Multiomics investigations of the metabolism of Streptomyces species allow for the rational optimization of this genus by rewiring the metabolism. Consider merging metabolomics and transcriptomics in a multiomics strategy. Another effective tactic utilized recently in Streptomyces to increase secondary metabolite titre is fine-tuning the expression of sugar-uptake systems.

The identification of two sugar-uptake systems called Transition Protein-2 (TP2) and Transition Protein-5 (TP5) in S.bingchenggensis, whose expression is connected with the generation of milbemycin, was made possible by the analysis of genomes and transcriptomics data.

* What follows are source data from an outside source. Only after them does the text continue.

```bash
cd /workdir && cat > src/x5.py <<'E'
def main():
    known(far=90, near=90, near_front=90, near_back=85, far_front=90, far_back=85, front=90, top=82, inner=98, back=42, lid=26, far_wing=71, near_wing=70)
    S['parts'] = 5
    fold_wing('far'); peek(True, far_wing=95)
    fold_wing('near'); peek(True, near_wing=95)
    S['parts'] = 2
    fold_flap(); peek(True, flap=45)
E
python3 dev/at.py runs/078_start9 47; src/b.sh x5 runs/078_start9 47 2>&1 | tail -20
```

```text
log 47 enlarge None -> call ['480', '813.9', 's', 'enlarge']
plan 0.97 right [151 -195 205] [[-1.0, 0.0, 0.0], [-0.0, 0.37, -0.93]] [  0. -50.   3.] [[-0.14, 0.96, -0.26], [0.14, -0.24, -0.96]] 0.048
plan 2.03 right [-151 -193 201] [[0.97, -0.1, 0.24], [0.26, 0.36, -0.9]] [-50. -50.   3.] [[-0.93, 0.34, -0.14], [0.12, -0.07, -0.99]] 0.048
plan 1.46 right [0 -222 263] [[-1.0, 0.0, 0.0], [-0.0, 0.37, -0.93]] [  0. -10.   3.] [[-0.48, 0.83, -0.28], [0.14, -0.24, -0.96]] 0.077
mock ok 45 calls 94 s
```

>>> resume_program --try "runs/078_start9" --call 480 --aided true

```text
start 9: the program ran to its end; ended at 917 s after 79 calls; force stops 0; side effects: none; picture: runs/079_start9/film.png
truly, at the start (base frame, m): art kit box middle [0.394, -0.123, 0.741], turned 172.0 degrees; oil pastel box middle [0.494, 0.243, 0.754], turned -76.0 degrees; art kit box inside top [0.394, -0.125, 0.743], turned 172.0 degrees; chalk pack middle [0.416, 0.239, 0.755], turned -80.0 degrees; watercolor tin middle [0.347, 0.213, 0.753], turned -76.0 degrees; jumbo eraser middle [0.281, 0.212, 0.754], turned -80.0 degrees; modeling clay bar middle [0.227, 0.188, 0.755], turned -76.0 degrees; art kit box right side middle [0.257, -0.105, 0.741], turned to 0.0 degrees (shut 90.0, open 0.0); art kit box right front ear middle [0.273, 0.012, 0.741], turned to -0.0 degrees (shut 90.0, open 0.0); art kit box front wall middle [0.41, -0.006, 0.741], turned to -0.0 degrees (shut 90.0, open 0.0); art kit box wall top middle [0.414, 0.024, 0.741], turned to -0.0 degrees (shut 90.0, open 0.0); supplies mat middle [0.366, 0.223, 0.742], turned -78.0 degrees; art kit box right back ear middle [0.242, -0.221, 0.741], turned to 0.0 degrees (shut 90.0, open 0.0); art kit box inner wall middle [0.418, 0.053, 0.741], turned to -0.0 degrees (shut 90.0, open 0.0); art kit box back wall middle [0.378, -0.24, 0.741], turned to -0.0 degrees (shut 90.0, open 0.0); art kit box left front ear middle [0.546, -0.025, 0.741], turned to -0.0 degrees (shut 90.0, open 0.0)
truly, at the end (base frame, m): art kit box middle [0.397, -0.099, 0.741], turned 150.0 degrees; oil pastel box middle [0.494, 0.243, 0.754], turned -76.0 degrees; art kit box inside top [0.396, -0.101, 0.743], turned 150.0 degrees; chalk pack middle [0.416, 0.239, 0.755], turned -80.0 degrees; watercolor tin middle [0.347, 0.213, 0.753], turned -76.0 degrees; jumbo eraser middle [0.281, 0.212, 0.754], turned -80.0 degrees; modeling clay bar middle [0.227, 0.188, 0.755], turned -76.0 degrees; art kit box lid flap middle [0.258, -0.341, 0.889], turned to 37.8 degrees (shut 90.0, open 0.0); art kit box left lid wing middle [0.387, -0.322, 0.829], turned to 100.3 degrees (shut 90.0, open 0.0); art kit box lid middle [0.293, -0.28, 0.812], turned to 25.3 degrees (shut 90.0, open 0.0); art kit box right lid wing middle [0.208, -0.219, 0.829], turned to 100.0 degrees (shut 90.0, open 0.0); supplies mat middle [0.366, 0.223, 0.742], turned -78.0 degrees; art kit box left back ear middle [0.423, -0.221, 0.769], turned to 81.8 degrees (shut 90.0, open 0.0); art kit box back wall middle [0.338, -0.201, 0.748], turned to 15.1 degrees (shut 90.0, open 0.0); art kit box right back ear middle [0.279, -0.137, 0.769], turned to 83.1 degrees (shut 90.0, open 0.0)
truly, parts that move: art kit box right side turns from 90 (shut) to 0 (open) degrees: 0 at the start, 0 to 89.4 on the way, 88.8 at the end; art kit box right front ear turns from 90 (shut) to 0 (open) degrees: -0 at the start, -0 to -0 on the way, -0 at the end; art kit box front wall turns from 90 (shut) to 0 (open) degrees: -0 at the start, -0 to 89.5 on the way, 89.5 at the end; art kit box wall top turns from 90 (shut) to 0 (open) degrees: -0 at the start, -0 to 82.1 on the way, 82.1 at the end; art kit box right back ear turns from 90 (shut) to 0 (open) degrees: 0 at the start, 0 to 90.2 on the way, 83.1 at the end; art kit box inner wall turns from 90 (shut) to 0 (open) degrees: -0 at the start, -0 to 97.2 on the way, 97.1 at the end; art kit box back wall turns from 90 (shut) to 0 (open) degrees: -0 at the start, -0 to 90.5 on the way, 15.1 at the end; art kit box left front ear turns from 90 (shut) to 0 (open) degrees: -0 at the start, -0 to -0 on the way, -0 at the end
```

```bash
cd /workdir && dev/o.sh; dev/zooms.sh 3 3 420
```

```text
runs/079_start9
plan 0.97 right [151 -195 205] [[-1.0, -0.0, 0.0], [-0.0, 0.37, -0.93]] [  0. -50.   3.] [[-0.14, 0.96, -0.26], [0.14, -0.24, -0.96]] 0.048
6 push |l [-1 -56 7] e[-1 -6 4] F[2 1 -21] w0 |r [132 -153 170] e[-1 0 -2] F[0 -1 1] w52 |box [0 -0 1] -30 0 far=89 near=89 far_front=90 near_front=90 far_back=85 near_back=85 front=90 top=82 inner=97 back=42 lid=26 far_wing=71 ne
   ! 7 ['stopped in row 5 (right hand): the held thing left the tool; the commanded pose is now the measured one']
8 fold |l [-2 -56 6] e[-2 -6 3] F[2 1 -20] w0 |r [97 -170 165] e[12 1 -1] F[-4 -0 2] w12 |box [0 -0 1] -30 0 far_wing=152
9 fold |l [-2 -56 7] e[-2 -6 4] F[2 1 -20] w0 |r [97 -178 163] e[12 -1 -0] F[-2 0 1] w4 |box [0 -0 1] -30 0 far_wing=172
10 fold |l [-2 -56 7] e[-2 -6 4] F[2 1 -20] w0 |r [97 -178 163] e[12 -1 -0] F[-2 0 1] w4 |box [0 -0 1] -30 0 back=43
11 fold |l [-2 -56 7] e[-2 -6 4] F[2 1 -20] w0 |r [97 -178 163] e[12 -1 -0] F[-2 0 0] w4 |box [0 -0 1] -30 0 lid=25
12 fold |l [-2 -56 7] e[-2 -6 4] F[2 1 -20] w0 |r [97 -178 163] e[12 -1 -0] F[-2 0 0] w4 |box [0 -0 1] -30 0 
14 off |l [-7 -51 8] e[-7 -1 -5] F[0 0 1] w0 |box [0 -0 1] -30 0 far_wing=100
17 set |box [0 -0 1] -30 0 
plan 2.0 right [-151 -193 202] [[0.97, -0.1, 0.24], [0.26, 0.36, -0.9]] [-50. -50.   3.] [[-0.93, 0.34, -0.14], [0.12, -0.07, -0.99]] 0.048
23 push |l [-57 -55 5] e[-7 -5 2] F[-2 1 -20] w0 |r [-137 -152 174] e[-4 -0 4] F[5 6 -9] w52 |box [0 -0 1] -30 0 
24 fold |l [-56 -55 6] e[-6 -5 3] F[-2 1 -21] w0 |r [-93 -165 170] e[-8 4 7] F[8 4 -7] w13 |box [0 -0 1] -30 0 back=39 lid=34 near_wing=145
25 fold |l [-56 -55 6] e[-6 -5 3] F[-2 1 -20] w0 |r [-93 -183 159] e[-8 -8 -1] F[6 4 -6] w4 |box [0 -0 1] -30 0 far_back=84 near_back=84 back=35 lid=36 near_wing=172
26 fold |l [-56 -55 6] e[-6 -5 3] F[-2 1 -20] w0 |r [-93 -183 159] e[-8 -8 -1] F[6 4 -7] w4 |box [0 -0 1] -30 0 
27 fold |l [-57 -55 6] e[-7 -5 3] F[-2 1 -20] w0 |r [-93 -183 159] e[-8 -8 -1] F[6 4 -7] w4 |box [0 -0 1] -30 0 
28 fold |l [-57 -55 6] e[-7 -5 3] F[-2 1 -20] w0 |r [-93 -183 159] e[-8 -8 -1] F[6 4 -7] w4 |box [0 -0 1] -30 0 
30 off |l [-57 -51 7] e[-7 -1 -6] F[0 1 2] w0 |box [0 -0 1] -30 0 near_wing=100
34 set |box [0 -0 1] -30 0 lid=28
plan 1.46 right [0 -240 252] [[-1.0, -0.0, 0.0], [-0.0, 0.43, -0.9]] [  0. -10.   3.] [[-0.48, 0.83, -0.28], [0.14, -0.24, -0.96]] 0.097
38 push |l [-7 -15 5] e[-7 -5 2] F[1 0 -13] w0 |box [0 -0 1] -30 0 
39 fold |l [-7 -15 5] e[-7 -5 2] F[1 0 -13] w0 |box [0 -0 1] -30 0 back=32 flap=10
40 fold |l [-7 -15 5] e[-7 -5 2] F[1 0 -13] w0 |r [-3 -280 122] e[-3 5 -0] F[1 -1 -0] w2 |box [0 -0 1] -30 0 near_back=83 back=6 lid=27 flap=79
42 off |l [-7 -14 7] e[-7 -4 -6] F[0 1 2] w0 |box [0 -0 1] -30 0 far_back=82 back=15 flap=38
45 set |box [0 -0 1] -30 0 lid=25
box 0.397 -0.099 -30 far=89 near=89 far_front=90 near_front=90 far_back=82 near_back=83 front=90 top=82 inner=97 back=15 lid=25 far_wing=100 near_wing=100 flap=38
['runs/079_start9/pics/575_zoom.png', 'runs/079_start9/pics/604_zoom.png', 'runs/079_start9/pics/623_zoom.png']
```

The same study made it possible to identify a number of native temporal promoters in this species, each with a distinct strength.

The genus Streptomyces has been a vital source of important therapeutic medicines and other bioactive compounds ever since the discovery of antibiotics. Despite ongoing efforts to identify and characterize new compounds with potential as pharmaceuticals, Streptomyces species' complex life cycles, multicellular makeup, and problematic genetics make large-scale biotechnological production of these compounds tough.

Streptomyces is the largest antibiotic-producing genus, producing antibacterial, antifungal, and anti-parasitic medicines, and also a wide range of other bioactive chemicals, such as immunosuppressants. Virtually all of Streptomyces' bioactive substances are started at the same time that the aerial hyphal development from the substrate mycelium is taking place.